I was checking the frontpage of www.ntytimes.com last night around 11:15pm or so when I saw a new headline that wasn't there when I checked around 10pm (Its an OCD sort of thing I've developed since 9/11 - check check check the news). And here was a headline telling me Hunter S. Thompson, co-founder of Gonzo Journalism had taken his life. I sat for a second and thought about it and let it soak in.
"Aww no..." I thought. I also immediately thought of my estranged friend Tom who was a bigger Thompson fan than I. At least back when we spoke regularly he was. Anyway, I walked into the bedroom and told Clarisa what I had just read.
"Really? Wow.' She paused and looked briefly at her laptop screen, but saw nothing and looked back up at me. "In way, that makes sense.' she paused again."That's the end of something, isn't it?".
I thought about what she said for a second and I had to agree. I knew what she meant -- that it was more than Hunter that had just died. An age of sorts has passed. The voice of Gonzo Journalism silenced himself and left us to fend for ourselves in this land that I see quietly creeping toward Orwellian prognostications. And how was he supposed to leave this earth? Dying slowly in a nursing home? It just seems to fit that this is how it would end for him. By no means do I condone it and I hope I never face such a choice but it seems to fit, though I'd rather it not.

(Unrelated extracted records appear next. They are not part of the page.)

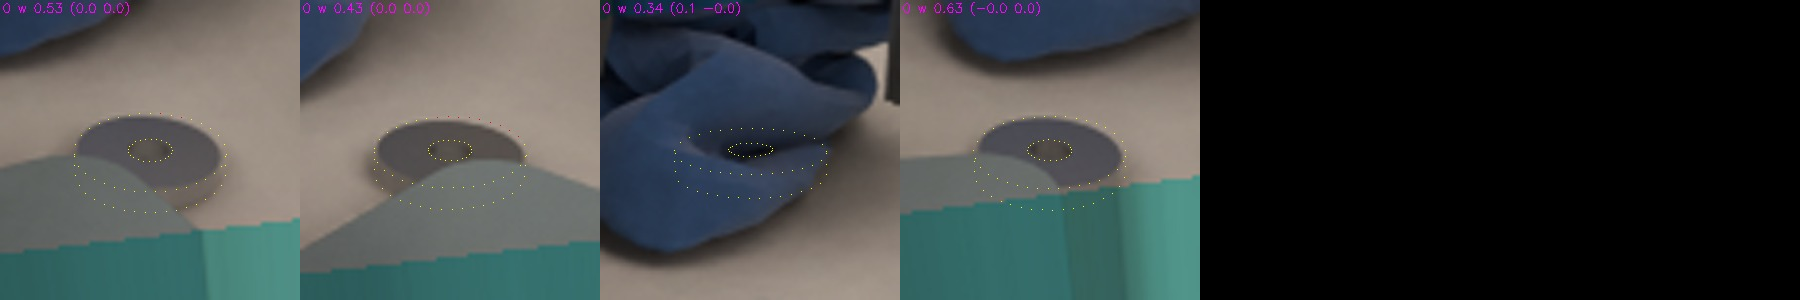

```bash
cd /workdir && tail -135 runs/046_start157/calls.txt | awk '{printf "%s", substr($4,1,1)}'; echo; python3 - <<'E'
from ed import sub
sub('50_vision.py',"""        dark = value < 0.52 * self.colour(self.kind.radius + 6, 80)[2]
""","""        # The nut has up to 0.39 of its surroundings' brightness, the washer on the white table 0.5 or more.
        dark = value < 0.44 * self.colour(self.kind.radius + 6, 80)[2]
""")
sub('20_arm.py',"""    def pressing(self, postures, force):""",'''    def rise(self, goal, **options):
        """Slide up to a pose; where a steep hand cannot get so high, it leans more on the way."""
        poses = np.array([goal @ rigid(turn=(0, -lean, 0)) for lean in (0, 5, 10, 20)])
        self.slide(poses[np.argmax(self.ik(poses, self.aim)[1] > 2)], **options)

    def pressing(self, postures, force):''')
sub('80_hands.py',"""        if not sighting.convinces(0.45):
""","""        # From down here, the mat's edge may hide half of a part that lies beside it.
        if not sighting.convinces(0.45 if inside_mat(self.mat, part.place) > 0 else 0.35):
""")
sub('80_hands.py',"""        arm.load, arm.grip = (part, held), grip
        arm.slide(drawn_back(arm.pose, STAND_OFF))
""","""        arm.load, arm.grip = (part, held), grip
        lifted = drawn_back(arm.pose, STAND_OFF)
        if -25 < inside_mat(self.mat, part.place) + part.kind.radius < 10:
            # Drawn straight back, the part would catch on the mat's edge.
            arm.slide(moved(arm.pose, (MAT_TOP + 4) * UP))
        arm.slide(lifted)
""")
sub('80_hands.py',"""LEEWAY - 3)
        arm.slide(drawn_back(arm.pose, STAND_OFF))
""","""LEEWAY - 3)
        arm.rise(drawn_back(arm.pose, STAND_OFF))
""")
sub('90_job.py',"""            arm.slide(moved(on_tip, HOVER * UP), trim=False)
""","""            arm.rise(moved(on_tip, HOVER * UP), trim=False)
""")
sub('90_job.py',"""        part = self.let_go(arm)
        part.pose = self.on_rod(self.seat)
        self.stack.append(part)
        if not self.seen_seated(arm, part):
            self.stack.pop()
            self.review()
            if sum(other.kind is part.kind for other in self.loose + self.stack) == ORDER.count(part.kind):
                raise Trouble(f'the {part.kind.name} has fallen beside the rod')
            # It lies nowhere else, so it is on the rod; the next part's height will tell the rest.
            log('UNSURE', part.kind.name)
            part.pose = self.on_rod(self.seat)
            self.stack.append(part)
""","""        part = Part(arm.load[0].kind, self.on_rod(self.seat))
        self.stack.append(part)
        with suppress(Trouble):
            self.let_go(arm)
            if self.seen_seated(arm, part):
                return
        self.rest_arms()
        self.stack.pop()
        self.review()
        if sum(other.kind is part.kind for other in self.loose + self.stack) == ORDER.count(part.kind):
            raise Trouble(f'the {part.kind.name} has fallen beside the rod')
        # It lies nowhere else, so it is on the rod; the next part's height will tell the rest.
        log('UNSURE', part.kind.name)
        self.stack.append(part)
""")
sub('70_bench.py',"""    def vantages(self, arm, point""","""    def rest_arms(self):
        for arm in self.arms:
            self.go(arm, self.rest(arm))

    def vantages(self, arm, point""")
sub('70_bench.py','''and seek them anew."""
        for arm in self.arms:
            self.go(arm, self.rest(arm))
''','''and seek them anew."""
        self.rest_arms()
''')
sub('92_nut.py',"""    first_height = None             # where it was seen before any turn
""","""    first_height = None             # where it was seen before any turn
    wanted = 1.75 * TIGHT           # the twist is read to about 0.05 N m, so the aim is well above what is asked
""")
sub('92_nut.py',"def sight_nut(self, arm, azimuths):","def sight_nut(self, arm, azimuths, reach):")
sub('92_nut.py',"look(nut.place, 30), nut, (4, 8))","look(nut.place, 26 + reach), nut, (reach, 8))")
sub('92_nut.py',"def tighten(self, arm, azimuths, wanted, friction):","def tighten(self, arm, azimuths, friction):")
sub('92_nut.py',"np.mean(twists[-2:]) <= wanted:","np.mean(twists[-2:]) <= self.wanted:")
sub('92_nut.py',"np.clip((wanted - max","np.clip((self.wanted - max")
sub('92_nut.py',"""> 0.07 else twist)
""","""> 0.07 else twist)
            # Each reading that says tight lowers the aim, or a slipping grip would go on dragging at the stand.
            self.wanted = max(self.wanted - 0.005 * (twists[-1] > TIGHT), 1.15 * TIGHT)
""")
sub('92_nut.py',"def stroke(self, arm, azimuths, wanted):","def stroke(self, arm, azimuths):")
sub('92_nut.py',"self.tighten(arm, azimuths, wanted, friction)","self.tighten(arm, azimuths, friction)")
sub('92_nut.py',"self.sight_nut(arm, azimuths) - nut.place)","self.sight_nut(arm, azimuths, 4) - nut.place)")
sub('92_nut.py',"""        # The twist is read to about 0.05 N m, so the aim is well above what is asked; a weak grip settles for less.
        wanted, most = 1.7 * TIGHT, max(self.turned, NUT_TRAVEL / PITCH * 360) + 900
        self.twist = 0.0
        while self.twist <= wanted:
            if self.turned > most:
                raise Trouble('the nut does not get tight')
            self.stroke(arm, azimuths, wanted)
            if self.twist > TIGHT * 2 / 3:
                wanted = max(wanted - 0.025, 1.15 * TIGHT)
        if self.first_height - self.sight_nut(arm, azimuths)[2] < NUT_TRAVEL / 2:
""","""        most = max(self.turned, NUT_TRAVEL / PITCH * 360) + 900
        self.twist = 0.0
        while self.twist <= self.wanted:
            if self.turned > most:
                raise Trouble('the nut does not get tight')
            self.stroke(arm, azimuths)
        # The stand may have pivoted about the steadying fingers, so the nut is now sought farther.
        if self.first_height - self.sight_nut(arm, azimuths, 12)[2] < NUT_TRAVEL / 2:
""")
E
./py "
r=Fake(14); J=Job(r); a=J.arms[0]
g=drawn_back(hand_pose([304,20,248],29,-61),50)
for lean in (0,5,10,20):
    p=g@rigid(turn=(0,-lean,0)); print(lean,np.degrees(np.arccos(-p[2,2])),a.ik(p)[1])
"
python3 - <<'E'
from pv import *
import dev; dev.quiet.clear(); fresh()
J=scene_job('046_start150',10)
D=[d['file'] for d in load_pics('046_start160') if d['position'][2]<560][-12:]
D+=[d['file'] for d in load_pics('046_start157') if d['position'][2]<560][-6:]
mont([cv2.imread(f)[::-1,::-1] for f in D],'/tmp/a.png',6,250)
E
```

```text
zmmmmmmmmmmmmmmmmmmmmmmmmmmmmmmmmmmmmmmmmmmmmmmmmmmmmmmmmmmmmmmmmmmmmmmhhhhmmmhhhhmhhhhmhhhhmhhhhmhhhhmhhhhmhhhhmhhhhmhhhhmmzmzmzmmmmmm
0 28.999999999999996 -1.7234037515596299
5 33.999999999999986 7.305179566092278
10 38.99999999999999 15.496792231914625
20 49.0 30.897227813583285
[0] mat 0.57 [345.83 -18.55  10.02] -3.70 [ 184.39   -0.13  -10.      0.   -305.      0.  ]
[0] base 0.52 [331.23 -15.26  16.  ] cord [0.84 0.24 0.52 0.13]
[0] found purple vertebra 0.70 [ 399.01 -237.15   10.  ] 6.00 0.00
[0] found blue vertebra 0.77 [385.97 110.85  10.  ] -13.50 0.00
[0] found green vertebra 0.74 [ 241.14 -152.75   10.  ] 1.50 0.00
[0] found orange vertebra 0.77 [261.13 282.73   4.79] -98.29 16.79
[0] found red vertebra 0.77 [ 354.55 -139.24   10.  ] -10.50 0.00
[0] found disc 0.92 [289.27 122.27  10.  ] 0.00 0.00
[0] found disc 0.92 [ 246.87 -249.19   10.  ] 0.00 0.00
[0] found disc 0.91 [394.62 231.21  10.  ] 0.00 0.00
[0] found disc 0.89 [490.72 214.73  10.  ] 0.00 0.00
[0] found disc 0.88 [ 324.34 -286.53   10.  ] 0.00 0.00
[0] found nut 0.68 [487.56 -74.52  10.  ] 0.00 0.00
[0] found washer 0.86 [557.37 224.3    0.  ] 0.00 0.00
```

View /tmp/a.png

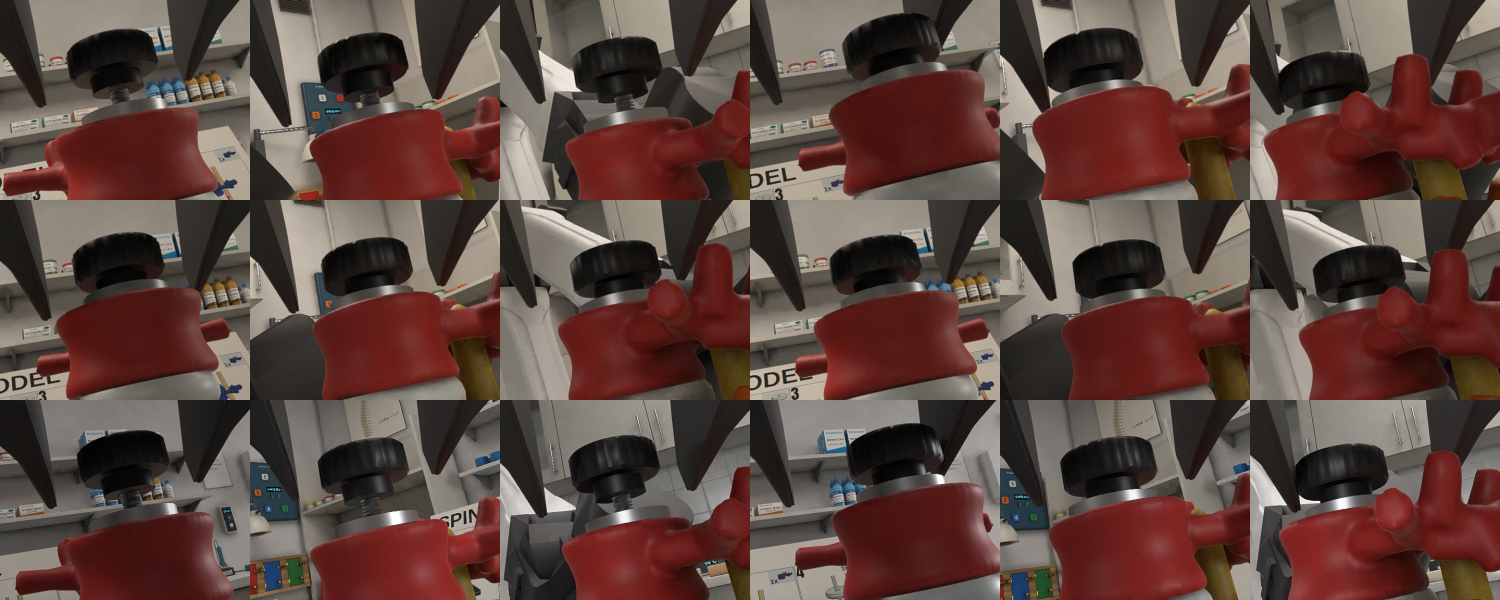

While not a regular reader, I always found it comforting to know that he was out there doing his thing; thinking bounding thoughts and experiencing things in a visceral way. What's more, I knew that I could, when I wanted, check right in and live vicariously through him for a bit via a column on ESPN's Page 2 or in any of his other writing. His writing is still there, of course, but all of a sudden I'm not as comfortable. Maybe he could appreciate that.